Doch heute stellt sich die Frage, ob es nicht eine ganze Reihe Leute gibt, die sich bemühen, Fernand Hoffmann posthum Recht zu geben. Wer im Frühjahr öffentlichen Debatten über das Referendum beiwohnte, wurde Zeuge, wie systematisch die Diskussion vom Wahlrecht zur nationalen Identität und von der nationalen Identität zum Schutz der Luxemburger Sprache abglitt. Der soeben vom Justizminister veröffentlichte Vorentwurf zur Reform des Staatsbürgerschaftsgesetzes wird vor allem dafür kritisiert, dass er die sehr technokratisch klingenden Normen der Sprachkenntnisse ändern will, die zum Erlangen der Luxemburger Staatsbürgerschaft vorgeschrieben sind. Rechte Nationalisten setzen jede vermeintliche oder tatsächliche Senkung dieser Sprachhürde mit einem „Ausverkauf der Nation“ gleich.
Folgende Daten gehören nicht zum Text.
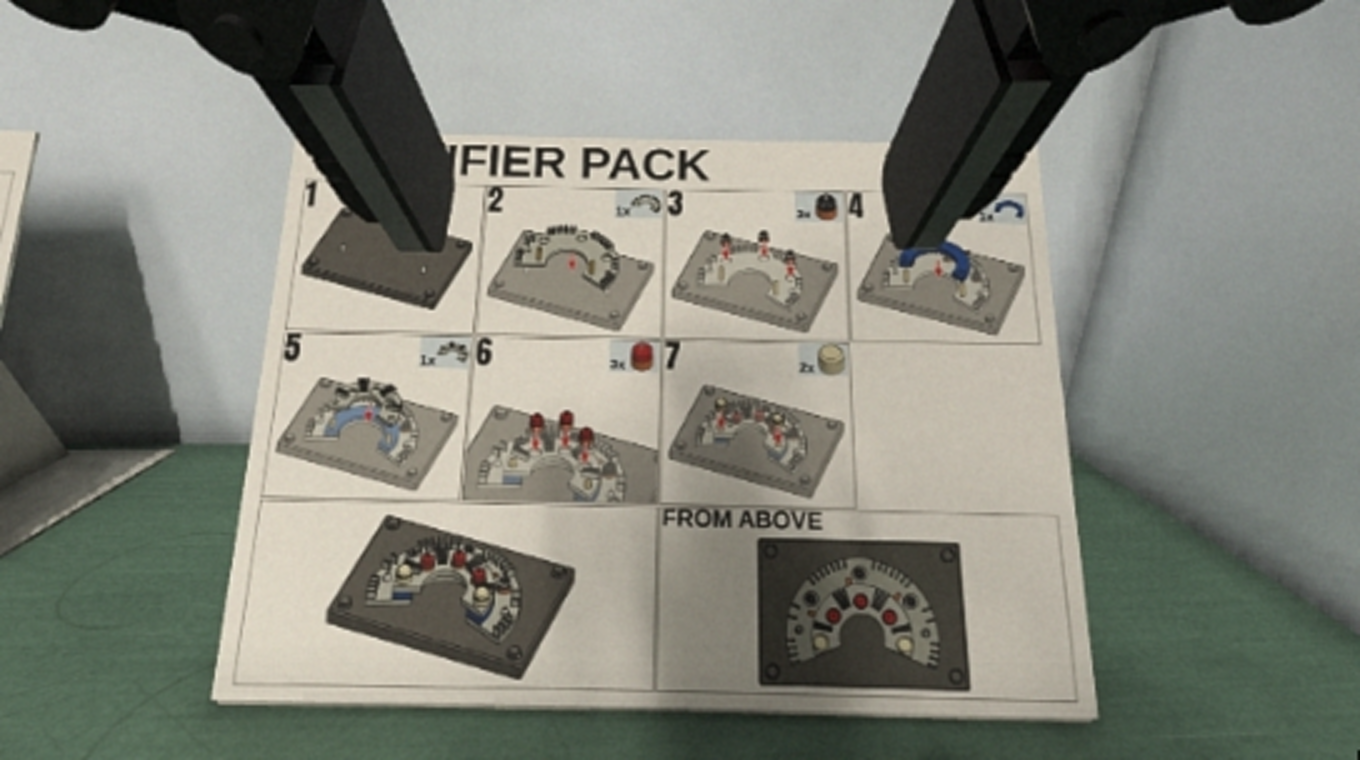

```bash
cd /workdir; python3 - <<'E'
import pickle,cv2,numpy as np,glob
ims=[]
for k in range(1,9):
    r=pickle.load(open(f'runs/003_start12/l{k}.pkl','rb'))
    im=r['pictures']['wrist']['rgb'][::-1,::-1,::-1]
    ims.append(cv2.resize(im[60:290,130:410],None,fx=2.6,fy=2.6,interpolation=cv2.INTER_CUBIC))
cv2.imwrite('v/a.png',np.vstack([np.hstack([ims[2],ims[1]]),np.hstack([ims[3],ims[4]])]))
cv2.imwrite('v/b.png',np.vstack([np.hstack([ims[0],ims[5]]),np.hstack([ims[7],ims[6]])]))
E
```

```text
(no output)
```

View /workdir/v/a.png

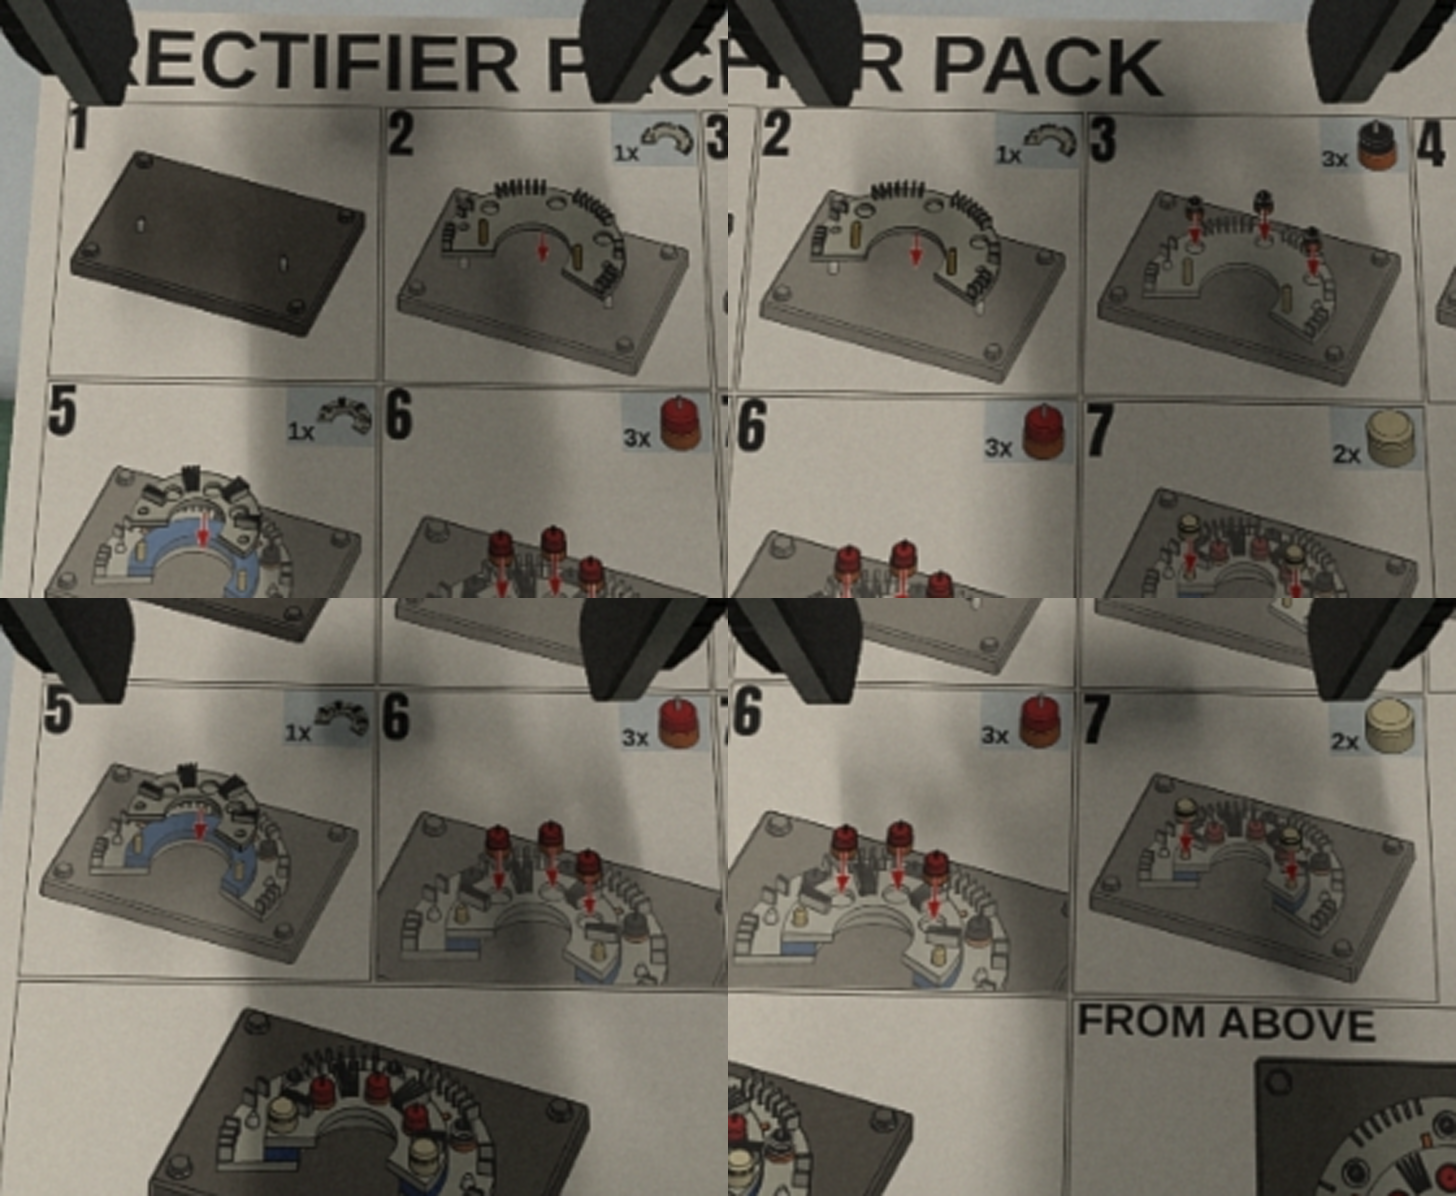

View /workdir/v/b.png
In dem sehr kleinen und sehr spät entstandenen Nationalstaat wird die Sprache als einziges Symbol der nationalen Eigenart angesehen. Deshalb dient sie nicht nur, wie jede Sprache, der Verständigung zwischen den Menschen, sondern auch dem Gegenteil, der Abgrenzung. Hinzu kommt, dass das Luxemburgische, ähnlich dem Flämischen, bis ins 20. Jahrhundert die Sprache des wenig gebildeten und armen Volks und das Französische die Sprache der Herrschenden und Reichen war. In einem Akt der sozialen Revanche hat sich dieses Verhältnis, wie zwischen dem nun reichen Flandern und dem verarmten Wallonien, umgekehrt, so dass sich Sprachforscher beeilten, dem einst verpönten „Bauerndialekt“ die Weihe der „jüngsten germanischen Sprache“ zu verleihen.
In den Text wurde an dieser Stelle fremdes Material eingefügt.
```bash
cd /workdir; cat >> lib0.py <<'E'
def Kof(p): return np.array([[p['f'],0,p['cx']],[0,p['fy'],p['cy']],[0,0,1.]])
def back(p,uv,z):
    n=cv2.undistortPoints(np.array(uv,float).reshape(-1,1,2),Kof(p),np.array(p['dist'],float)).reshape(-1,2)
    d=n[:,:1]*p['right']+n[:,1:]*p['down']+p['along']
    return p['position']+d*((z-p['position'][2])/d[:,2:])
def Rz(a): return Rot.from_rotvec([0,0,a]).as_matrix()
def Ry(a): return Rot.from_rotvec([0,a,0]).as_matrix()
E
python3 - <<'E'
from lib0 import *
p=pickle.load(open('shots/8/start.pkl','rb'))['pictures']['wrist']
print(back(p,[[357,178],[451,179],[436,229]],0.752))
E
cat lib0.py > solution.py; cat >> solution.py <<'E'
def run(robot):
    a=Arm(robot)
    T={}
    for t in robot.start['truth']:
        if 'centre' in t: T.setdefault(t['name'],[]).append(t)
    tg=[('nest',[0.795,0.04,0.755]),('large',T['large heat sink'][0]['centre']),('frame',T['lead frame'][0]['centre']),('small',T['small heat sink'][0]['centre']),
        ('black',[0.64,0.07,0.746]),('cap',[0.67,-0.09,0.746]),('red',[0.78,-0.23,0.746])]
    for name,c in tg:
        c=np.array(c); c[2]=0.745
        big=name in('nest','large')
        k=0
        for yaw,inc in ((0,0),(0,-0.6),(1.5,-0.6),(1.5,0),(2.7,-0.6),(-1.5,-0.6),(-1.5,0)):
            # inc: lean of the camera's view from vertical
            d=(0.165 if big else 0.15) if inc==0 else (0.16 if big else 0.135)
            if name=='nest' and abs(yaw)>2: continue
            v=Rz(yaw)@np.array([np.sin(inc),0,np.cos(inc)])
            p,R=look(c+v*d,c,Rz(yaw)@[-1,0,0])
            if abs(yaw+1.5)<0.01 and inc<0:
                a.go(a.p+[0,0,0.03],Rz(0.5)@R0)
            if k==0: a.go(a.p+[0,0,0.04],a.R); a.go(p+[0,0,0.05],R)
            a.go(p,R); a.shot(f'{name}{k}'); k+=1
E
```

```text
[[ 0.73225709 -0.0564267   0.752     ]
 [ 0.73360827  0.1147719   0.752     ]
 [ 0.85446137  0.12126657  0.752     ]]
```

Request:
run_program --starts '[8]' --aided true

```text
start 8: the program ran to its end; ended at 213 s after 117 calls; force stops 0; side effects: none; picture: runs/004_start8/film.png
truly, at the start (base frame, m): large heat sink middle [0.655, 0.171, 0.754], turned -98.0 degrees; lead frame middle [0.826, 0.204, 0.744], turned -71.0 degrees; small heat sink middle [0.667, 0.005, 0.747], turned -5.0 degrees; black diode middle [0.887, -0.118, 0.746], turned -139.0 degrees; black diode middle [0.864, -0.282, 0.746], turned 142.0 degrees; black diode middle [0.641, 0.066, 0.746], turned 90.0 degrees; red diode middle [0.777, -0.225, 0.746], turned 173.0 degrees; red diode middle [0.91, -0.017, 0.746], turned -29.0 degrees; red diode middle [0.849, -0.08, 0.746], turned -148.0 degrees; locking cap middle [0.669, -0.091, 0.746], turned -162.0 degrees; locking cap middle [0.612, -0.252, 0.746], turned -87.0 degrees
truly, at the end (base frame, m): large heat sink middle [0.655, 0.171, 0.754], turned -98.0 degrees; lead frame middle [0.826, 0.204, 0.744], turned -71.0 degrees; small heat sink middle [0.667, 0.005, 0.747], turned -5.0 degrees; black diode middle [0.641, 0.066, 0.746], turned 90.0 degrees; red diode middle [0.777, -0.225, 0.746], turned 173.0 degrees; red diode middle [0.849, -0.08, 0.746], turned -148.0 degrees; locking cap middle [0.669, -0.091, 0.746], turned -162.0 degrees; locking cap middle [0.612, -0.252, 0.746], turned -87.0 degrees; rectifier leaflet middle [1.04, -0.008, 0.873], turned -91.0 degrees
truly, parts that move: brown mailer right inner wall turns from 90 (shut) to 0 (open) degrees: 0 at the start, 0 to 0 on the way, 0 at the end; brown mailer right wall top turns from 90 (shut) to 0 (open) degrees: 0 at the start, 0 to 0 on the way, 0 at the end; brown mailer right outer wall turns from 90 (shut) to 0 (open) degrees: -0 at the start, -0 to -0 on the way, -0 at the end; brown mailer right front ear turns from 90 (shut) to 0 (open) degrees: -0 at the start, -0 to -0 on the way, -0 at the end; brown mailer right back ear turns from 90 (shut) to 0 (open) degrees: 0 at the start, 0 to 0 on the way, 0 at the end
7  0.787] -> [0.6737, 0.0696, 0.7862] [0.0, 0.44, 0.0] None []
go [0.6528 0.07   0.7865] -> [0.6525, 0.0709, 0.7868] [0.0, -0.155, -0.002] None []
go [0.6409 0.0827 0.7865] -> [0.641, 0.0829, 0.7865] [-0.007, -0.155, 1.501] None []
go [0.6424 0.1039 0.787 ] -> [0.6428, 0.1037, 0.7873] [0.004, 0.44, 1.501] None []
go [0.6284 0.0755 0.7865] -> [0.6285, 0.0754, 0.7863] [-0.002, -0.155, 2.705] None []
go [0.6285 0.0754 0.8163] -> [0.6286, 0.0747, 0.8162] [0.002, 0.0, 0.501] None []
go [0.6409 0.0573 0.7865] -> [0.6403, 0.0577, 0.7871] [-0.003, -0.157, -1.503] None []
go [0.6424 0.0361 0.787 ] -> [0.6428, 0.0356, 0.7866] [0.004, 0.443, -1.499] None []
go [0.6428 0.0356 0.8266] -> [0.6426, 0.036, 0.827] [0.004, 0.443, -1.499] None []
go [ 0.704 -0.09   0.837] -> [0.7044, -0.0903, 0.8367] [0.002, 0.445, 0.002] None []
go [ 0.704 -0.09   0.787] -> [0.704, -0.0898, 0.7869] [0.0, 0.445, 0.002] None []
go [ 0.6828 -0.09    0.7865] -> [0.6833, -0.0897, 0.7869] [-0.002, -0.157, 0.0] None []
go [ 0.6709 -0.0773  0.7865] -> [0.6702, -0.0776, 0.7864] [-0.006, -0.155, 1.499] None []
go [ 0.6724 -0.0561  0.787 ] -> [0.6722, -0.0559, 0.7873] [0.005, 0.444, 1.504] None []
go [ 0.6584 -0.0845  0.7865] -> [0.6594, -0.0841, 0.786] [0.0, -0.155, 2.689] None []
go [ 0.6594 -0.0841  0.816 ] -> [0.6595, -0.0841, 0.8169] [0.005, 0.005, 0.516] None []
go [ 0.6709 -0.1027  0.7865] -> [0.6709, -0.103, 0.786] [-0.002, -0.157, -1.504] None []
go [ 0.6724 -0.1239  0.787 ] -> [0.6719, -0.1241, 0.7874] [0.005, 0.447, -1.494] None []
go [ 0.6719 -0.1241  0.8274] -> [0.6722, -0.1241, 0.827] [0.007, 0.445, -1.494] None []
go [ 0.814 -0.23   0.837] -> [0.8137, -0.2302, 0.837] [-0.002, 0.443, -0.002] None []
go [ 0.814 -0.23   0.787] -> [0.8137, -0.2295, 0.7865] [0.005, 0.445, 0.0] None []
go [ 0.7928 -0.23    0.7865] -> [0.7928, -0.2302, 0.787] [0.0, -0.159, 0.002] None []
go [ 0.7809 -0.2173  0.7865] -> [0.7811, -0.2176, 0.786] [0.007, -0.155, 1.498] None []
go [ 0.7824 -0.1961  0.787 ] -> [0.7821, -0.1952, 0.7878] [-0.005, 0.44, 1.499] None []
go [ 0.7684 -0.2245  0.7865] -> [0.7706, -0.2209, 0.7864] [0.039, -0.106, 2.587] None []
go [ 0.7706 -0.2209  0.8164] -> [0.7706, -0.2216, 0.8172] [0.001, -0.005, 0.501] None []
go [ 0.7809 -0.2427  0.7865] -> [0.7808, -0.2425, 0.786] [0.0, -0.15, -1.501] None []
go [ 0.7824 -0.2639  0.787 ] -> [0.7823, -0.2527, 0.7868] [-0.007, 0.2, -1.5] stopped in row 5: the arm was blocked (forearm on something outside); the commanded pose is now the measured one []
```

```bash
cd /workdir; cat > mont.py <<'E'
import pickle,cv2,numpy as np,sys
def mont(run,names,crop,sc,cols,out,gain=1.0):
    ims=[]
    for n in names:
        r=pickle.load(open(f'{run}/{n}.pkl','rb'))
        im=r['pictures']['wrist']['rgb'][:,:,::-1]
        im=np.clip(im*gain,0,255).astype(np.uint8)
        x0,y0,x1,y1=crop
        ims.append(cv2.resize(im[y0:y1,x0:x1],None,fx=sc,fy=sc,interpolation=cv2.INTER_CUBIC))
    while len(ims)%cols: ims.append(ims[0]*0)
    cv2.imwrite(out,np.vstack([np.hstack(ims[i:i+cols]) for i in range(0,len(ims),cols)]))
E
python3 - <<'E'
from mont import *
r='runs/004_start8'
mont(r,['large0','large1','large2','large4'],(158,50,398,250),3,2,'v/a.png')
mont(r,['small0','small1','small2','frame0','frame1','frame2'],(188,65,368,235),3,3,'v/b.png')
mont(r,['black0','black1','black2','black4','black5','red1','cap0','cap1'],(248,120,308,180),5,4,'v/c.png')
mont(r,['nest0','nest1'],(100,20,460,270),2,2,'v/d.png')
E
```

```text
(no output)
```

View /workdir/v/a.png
Beim Referendum über das Ausländerwahlrecht hatte sich eine Koalition von Wahlberechtigten mit niedrigen Einkommen und von Beamten gebildet, die ihre als nationale Identität glorifizierten Einkommen, Arbeitsplätze und gesellschaftliche Stellung mit Hilfe der Staatsbürgerschaft gegen oft gebildetere und dynamischere Konkurrenten aus dem Ausland zu verteidigen versuchten. Weil die Reform des Staatsbürgerschaftsgesetzes nicht nur für die Regierung die Fortsetzung der Referendumsdebatte mit anderen Mitteln ist, soll der Kampf nun weiter gehen.
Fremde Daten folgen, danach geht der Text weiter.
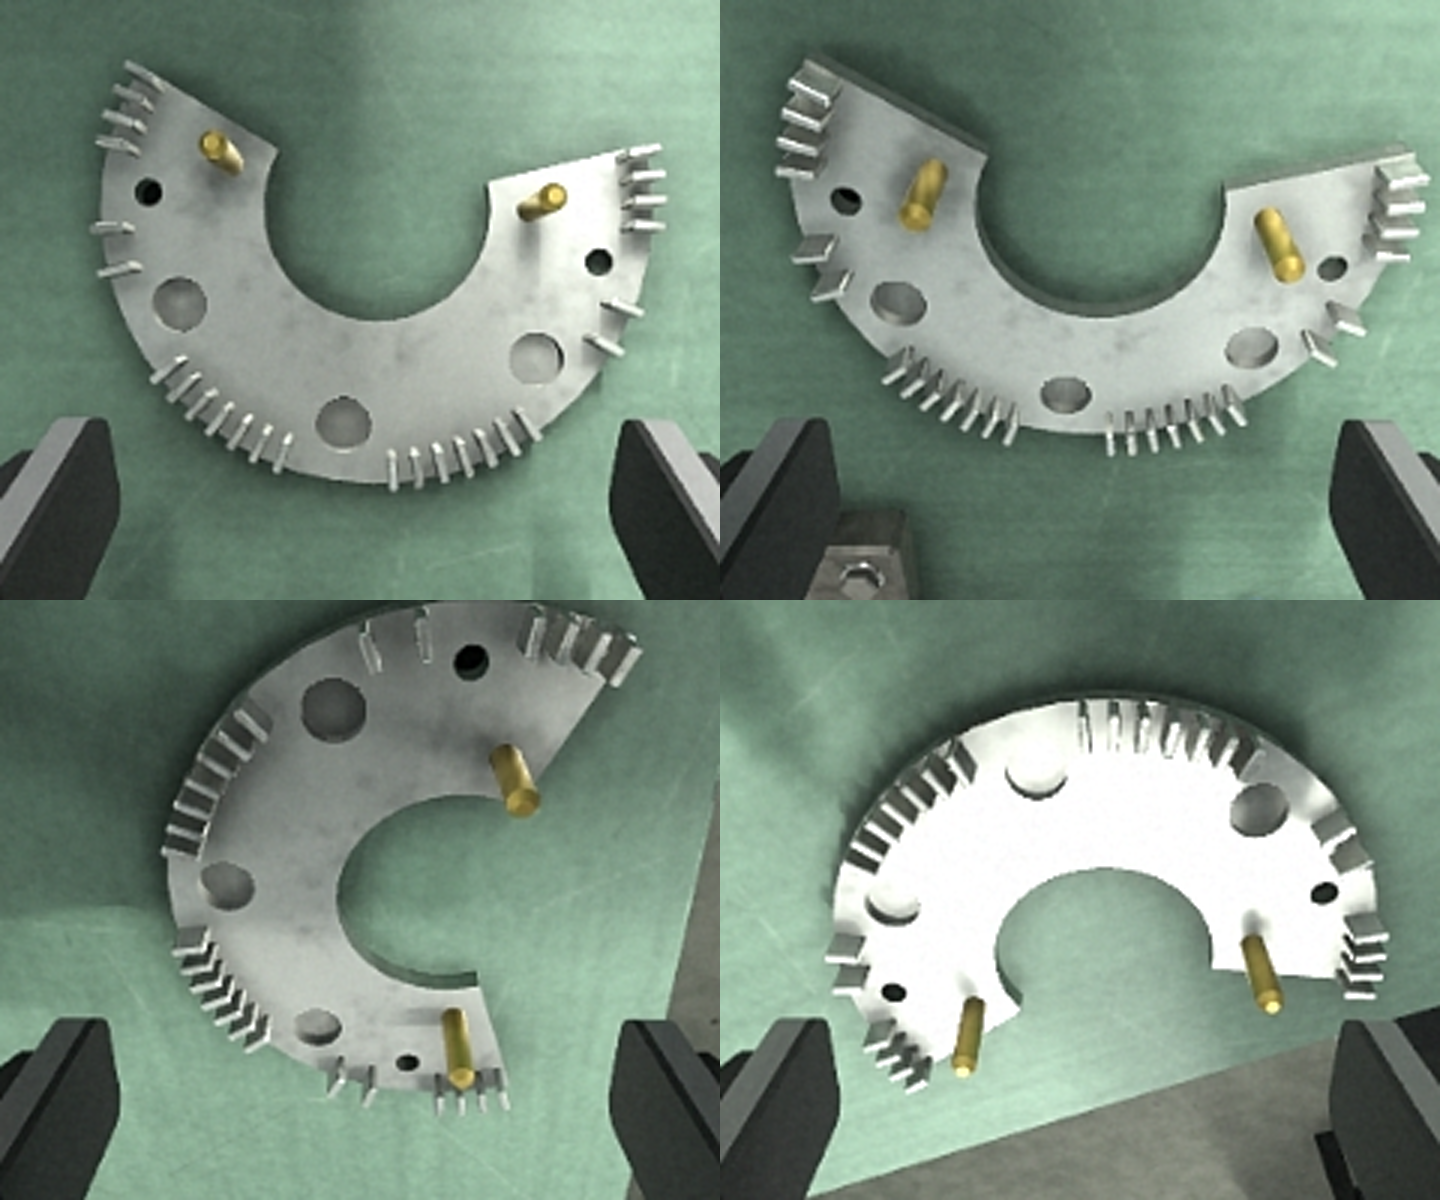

In einem Land, wo jeder Laib Brot von Grenzpendlern, die nie die Staatsbürgerschaft zu beantragen gedenken, in einer Fremdsprache verkauft wird, soll das patriotisch verbrämte Luxemburgische gegen ausländische Konkurrenten verteidigt werden als Bildungsprivileg der wenig Gebildeten und als Pin-Code zum Zugang zum öffentlichen Dienst. Dieser Einsatz macht einen Sprachenstreit zu mehr als einem Spiel von Heimattümlern und Sprachschützern, und bei einer Verdoppelung der Arbeitslosenrate oder einer Halbierung des Sozialstaats könnte er rasch jene belgische Virulenz erreichen, vor der ein gründlich missverstandener Fernand Hoffmann schon vor drei Jahrzehnten warnte.